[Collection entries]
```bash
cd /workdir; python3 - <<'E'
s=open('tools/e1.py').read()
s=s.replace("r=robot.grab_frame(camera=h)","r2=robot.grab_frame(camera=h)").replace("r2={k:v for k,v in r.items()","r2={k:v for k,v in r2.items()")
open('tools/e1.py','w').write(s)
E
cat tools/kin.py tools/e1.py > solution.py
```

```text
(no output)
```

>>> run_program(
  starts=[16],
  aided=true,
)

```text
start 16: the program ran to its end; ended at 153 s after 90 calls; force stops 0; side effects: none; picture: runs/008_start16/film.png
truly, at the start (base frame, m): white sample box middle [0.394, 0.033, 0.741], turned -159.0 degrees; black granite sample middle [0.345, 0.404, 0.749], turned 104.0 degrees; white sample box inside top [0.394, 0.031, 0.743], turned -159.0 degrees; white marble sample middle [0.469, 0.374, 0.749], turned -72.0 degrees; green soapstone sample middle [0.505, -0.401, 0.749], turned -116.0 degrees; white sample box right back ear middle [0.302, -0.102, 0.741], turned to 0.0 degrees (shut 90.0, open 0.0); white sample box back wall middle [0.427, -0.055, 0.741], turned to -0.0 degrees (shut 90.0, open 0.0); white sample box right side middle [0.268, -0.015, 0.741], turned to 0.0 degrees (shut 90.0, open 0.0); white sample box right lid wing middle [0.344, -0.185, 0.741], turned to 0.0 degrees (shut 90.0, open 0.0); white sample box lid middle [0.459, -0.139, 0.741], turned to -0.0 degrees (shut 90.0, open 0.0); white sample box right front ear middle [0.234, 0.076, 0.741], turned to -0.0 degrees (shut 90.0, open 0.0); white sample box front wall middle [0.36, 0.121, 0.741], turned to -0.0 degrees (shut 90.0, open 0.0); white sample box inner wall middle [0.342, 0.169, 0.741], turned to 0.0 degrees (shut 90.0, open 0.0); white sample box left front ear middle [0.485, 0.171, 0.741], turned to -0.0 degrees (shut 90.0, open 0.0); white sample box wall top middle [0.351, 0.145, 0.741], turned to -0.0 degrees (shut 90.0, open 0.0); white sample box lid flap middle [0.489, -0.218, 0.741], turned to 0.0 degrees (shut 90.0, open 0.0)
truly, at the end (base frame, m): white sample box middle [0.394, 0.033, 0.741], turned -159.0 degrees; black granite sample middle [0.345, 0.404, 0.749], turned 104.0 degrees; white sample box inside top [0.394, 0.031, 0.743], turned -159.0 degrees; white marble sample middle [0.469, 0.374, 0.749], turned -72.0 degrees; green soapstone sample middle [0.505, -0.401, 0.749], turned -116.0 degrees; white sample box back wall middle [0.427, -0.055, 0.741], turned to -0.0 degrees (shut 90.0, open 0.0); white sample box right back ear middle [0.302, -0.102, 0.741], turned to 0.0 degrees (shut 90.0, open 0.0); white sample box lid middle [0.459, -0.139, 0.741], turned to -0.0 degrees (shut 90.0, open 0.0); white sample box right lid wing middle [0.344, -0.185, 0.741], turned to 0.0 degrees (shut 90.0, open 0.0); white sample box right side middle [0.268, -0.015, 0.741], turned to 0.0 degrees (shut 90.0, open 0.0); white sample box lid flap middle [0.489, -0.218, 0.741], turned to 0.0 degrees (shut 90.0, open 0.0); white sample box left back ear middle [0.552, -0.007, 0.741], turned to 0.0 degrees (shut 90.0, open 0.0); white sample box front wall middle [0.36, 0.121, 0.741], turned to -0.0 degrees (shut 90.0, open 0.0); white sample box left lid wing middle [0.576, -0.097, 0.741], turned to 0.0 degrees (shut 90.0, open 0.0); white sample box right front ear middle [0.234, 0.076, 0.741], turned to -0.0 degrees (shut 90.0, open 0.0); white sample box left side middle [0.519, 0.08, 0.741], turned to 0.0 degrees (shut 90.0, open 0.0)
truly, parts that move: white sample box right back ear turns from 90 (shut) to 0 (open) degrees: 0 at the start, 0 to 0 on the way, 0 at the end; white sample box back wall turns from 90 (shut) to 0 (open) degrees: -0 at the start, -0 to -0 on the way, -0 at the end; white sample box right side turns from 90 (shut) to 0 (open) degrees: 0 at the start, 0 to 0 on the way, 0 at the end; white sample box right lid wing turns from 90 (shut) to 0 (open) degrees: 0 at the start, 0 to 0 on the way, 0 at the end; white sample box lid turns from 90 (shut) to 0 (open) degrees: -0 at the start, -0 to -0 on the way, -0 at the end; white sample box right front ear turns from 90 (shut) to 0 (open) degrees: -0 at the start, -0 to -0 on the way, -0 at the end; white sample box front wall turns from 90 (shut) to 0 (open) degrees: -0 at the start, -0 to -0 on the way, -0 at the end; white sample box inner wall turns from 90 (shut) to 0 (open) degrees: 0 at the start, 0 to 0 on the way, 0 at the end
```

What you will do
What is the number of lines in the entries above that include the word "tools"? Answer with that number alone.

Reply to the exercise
3